The constitution of the Islamic Republic is very clear on what should happen next; in fact, Raisi’s vice president, Mohammad Mokhber, has already stepped up to fill the role (his first phone call was to Putin) until elections can be held in 50 days’ time. Whether the hardliners can scare up a shoo-in candidate in that time remains to be seen, perhaps opening the door to some of the other factions that have been sidelined in recent years to make a comeback: even the conservatives are more in favor to opening to the world and loosening the strictures on women’s hijab and human rights than the hardliners who are now so desperate to hold onto power. 

Tensions in the region are at an all-time high. Saudi Arabia and Israel are considering deepening their security links in order to counter Iran’s influence, while at home in Iran, unrest bubbles under the surface. The regime looks less secure than it did a week ago. 

Perhaps the real revenge on Raisi and the regime was taken by Iran’s mountains and what remains of its once-fauna-rich northern jungles.
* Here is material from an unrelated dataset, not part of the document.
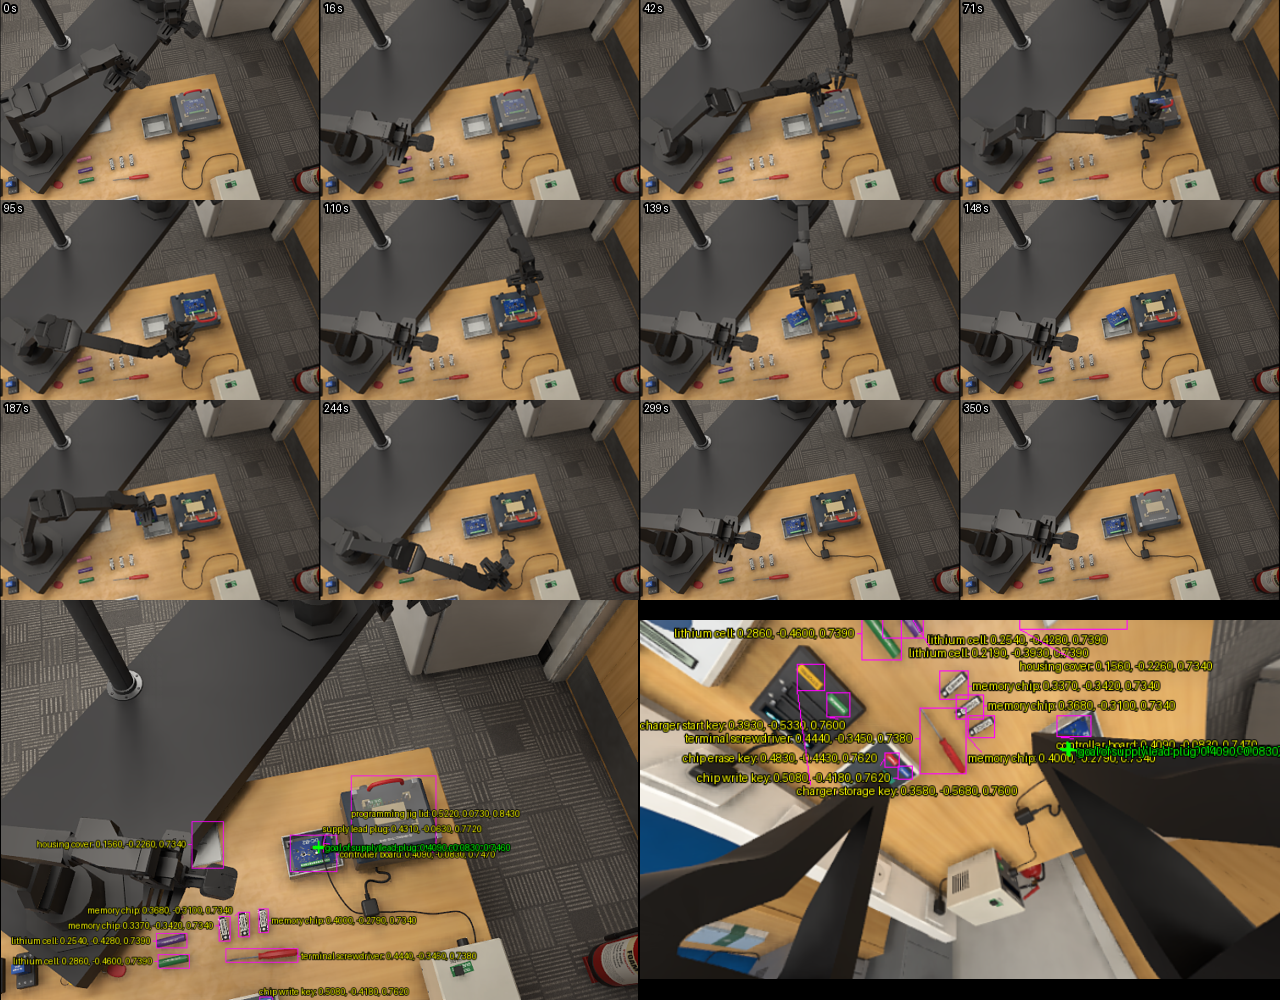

Decades of environmental abuse and resource pillaging caused Lake Urmia to virtually dry up and many species of majestic animals go extinct. Environmentalists who tried to stop this were arrested, jailed and executed. Scenes of the crash site show the steep, forested slopes through which filmmaker Mohammad Rasoulof escaped over a week ago, choosing exile over a long prison sentence and lashes for making his award-winning films. There is some poetic justice in the fact that it was this magnificent landscape that swallowed up some of the most feared men in the Islamic Republic of Iran.